Table 2 The prognostic indicator and ferroptosis-based immunotherapy targets affecting the MDSCs population in different kinds of cancers

Unfolded protein response (UPR) and ER stress

ER is a closed plumbing system within the eukaryotic cytoplasm. It is divided into rough ER and smooth ER. The rough ER performs functions related to membrane synthesis and secretion of proteins and is widespread in cells with high secretory capacity. The smooth ER is responsible for the synthesis and transport of lipids. ER is a crucial cell organelle that is involved in the regulation of calcium homeostasis, protein synthesis, lipid metabolism, post-translational modification, transport, and is an essential organelle for synthesis and folding of secreted and transmembrane proteins. However, cellular stressors such as hypoxia, nutrient deficiency, and Ca2+ homeostatic induced ER function disorder which lead to unfolded or misfolded protein accumulation in the ER lumen. If proteins are not properly folded, they are ubiquitinated on the ER membrane and subsequently degraded in a process known as ER associated protein degradation (ERAD). When accumulated misfolded proteins are not eliminated by ERAD, the ER activates the unfolded protein response (UPR). UPR signaling has important roles in immunity, inflammation, and different types of cancer [39, 40].

The UPR has three important sensors: inositol requiring enzyme 1 (IRE1ɑ), protein kinase RNA-activated (PKR)-like ER kinase (PERK), and activating transcription factor 6 (ATF6), which are transmembrane proteins associated with the ER [41]. As well, glucose-regulated protein 78 (GRP78), also referred to Bip or HSPA5, is a key ER chaperone that binds accumulated unfolded/misfolded proteins within the ER lumen. This binding process promotes protein folding and trafficking. Thus, GRP78 is a marker of ER stress and plays an important role in combating ER stress of solid tumor cells [42, 43].

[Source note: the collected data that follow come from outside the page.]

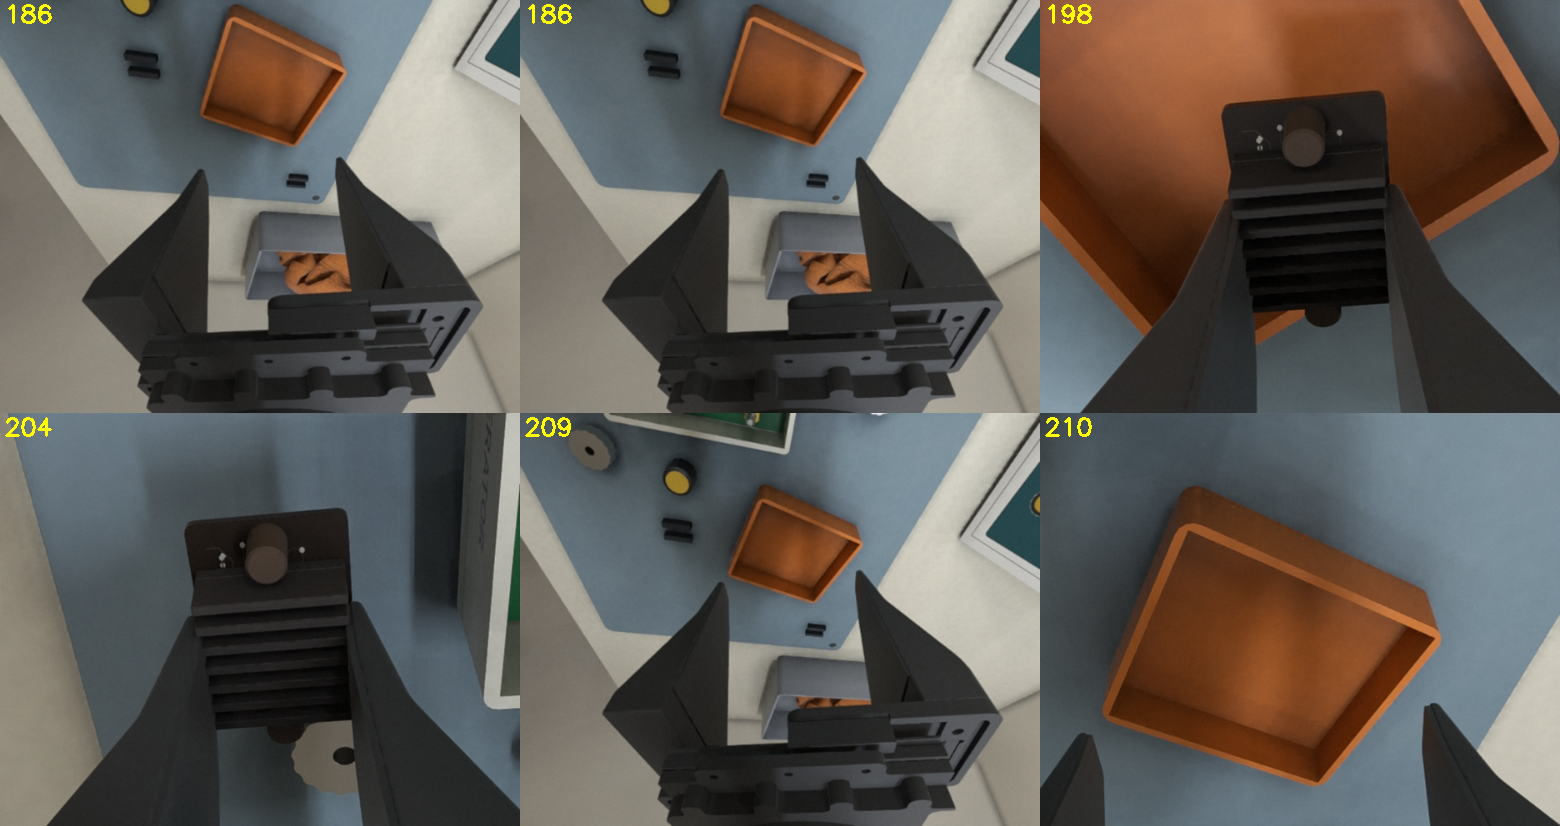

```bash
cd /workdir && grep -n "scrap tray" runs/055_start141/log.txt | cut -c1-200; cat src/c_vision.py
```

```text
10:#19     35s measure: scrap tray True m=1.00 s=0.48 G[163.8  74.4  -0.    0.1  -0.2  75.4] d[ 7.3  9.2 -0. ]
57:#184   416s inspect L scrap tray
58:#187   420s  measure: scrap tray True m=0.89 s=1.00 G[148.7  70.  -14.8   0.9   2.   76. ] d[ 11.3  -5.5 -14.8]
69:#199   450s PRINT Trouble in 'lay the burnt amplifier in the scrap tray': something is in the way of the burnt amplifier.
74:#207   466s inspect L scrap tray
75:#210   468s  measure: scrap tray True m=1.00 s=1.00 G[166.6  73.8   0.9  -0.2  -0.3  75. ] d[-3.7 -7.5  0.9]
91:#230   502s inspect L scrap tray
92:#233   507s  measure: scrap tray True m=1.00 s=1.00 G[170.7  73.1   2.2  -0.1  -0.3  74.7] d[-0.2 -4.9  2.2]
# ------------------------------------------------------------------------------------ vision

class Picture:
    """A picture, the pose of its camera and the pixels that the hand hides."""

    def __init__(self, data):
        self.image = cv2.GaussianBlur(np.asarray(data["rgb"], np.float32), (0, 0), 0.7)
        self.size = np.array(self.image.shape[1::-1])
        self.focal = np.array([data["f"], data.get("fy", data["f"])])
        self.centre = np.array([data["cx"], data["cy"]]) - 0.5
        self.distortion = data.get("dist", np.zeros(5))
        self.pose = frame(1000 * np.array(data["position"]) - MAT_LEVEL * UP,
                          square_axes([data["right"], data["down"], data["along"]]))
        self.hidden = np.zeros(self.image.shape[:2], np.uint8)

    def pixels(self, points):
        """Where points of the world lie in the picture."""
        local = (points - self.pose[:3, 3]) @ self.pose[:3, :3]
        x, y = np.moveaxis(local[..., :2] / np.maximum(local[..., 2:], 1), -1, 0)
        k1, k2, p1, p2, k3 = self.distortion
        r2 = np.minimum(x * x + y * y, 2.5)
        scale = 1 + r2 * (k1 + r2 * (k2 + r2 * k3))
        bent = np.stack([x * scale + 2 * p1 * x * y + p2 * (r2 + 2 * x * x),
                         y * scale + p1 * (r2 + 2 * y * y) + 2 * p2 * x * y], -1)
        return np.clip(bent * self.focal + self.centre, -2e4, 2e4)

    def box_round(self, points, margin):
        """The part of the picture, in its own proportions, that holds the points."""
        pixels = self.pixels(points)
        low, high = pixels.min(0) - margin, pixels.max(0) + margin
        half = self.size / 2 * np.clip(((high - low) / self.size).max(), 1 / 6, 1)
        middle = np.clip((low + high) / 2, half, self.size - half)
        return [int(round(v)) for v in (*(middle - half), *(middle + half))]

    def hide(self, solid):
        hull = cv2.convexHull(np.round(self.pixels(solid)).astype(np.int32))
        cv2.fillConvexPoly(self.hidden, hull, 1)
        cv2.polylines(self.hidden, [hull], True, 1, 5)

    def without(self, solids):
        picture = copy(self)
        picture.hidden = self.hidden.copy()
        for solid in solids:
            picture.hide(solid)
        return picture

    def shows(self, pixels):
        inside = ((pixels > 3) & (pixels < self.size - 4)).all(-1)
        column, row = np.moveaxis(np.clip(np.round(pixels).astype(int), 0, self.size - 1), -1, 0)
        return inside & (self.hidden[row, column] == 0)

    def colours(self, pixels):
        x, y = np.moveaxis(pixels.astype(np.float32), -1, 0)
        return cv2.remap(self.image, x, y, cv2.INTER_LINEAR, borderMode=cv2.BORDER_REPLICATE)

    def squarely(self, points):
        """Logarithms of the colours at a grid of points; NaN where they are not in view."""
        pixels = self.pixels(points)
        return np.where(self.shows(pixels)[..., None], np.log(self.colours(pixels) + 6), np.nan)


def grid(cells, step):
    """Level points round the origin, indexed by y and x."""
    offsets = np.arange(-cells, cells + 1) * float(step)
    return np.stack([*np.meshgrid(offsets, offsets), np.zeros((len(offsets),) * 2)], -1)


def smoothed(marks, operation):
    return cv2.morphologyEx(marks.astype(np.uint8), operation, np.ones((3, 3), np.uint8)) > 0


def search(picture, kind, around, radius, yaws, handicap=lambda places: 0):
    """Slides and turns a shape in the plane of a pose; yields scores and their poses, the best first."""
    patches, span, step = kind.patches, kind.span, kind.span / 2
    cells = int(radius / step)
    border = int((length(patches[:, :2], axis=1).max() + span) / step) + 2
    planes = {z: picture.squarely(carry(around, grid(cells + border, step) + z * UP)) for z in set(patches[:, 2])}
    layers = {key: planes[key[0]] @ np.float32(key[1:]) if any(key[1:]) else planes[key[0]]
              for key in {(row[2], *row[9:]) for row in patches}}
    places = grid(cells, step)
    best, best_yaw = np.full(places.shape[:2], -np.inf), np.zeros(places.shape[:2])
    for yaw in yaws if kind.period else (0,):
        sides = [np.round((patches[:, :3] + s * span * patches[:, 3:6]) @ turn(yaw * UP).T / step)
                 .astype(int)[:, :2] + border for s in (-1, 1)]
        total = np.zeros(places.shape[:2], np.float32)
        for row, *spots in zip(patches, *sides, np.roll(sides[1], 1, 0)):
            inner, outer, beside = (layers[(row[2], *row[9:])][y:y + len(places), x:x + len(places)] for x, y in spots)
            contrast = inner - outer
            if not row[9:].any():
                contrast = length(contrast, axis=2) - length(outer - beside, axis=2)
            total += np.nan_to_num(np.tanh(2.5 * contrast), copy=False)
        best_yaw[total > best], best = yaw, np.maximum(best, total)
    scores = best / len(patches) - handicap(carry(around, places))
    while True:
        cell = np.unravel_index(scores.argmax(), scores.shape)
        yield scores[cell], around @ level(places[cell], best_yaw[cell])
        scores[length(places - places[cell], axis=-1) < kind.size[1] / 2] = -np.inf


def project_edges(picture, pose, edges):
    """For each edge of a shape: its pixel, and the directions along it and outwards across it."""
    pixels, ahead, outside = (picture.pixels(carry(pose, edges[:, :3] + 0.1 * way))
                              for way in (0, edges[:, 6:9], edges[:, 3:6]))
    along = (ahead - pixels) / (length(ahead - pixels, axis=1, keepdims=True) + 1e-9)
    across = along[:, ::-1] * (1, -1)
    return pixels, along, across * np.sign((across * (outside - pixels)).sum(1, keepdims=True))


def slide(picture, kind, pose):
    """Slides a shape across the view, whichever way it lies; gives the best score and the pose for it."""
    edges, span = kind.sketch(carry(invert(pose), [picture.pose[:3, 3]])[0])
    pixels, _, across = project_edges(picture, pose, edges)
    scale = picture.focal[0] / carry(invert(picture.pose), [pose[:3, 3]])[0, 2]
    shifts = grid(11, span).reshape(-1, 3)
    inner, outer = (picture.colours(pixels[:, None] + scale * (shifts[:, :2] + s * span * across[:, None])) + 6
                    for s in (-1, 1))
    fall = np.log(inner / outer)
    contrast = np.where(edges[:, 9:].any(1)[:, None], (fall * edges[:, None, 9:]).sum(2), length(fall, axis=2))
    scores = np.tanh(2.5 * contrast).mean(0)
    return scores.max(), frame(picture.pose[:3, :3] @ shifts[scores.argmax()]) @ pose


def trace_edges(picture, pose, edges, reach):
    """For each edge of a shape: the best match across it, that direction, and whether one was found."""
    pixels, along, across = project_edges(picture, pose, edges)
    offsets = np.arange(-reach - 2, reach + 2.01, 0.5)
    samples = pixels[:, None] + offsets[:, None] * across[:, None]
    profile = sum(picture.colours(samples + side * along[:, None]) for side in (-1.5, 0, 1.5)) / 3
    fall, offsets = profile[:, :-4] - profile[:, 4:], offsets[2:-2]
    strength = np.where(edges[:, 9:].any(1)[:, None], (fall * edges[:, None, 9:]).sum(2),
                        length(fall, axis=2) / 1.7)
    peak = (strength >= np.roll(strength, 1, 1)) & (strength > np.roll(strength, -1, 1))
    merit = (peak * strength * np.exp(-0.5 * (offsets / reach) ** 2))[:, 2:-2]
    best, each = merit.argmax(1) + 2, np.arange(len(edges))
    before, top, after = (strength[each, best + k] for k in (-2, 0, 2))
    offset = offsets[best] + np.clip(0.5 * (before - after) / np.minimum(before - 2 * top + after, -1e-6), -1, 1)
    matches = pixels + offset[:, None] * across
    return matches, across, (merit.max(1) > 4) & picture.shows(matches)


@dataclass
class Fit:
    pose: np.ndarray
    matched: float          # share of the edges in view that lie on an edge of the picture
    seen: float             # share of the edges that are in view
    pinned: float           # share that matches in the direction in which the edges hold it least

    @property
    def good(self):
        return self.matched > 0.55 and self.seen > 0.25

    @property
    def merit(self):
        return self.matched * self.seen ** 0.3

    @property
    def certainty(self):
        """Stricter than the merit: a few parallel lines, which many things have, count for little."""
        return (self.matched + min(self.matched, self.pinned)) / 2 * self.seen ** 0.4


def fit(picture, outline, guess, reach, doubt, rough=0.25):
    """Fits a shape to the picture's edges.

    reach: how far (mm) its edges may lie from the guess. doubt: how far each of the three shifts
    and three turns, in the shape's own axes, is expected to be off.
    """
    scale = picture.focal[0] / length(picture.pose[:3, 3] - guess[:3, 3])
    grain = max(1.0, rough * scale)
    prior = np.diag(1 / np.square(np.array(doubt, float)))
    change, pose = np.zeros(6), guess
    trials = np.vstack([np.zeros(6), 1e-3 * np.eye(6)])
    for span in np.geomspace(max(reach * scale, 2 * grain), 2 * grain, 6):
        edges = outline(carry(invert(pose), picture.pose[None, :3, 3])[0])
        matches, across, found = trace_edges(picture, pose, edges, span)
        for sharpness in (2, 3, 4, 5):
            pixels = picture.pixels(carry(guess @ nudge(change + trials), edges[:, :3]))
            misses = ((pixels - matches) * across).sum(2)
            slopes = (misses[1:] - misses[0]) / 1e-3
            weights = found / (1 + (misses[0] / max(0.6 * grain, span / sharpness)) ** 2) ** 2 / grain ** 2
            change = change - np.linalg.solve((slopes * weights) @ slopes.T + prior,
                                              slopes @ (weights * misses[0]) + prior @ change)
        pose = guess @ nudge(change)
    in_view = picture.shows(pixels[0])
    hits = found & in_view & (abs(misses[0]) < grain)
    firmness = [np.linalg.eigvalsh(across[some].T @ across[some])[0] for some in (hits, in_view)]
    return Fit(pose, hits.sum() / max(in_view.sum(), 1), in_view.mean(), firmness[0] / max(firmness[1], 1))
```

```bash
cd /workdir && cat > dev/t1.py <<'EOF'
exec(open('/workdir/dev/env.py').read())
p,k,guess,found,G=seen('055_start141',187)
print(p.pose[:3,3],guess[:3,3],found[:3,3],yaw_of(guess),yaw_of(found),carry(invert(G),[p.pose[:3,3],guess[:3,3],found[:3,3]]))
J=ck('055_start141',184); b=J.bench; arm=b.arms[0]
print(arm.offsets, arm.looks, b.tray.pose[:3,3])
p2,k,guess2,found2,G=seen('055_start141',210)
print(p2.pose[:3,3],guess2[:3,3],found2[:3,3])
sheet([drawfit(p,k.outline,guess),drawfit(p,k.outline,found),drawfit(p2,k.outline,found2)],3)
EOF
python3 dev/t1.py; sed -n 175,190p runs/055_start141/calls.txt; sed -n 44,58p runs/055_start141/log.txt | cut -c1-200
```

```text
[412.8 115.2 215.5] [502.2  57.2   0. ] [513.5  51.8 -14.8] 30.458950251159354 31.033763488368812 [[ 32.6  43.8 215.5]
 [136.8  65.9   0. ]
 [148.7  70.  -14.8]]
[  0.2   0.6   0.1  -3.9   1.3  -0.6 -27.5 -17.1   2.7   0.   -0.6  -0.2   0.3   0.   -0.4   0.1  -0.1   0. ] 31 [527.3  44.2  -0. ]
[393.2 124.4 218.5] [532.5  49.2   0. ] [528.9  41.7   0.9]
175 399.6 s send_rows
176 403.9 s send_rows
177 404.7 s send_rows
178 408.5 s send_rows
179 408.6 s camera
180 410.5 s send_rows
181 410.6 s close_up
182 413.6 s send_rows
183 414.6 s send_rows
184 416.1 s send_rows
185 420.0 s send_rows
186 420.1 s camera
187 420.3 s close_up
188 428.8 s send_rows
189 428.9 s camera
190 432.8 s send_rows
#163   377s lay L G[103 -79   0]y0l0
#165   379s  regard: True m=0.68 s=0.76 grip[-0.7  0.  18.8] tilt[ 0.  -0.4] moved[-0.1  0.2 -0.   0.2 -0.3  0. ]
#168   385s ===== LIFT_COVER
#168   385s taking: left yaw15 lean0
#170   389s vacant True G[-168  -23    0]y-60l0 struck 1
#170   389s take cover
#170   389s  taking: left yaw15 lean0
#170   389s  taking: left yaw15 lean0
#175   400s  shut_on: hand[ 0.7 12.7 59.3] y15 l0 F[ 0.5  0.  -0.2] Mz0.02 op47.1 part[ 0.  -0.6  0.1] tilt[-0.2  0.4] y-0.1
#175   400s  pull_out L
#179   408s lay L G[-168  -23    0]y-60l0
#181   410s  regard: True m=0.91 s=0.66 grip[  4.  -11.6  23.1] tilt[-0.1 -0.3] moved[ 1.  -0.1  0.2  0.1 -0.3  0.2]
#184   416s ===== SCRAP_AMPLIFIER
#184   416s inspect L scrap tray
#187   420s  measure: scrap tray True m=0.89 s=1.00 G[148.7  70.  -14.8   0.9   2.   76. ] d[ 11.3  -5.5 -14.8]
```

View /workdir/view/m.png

ER stress or exposure to tumor-related ER stress augments the immunosuppressive potential of MDSCs

The tumor microenvironment (TME) comprises tumor cells, immune cells, the extracellular matrix and chemokines, cytokines, growth factors, and extracellular vesicles. MDSCs, DCs, and macrophages accumulate within infectious or tumor microenvironments in which hypoxia, nutrient starvation, low pH, and increased levels of free radicals trigger a state of ER stress in cancer cells and in infiltrating myeloid cells. The UPR response triggered by ER stress protects cells from damage. However, when damage is excessive, UPR signals self-destruction, which removes bacteria and prevents further damage. In response to ER stress, cancer cells and MDSCs activate the UPR to promote cell survival and adaptation during adverse environmental conditions [2]. MDSC infiltrates tumor tissues and displays immunosuppression function by suppressing NK cells, T cells, and Treg cells. MDSCs could also display ER stress to survive in the hypoxia-induced tumor microenvironments. The survival MDSCs could produce Arg1, NO, and TGF-β and play roles in immunosuppression [21, 22]. Thus ER stress plays an essential protecting role in the survival of MDSC, which aggravates the immunosuppression in tumors (Fig. 1). The role of ER stress in immune modulation has not fully characterized, but the effects of ER stress on MDSCs during infection and cancer are described below.

Fig. 1
figure 1

ER stress prolong the immunosuppressive function of MDSC cells. MDSCs induce the inactivation of NK cells, CD4+, CD8+ T, and Treg cells through the secretion of TGF-β, NO, and Arg-1. In addition, hypoxia, nutrient starvation, low pH, and increased levels of free radicals in the tumor microenvironment trigger the activation of ER stress sensors, such as IRE1ɑ, PERK, and ATF6, which results in the activation of ER stress of MDSCs. ER stress prolongs the survival of MDSCs and thus aggravates the immunosuppression in tumors

Immunosuppressive effects of ER stress and UPR on MDSCs in infectious disease

When inflammation or infection occurs, MDSCs rapidly expand and travel to the injury sites and regulate the host’s immune system. Therefore, it is crucial to have a thorough understanding of immunomodulatory mechanisms of infection and inflammatory diseases, which may also assist in exploring therapeutic targets. The current data highlight the contribution of ER stress to MDSC immuno-suppression function. Indeed, ER stress can also occur in infectious diseases. Therefore, exploring the role of ER stress in MDSC regulating inflammation helps overcome bacterial infection. By now, the research concerning the interaction of ER stress and MDSCs in infectious disease mainly focuses on Mycobacterium leprae and Mycobacterium tuberculosis infections.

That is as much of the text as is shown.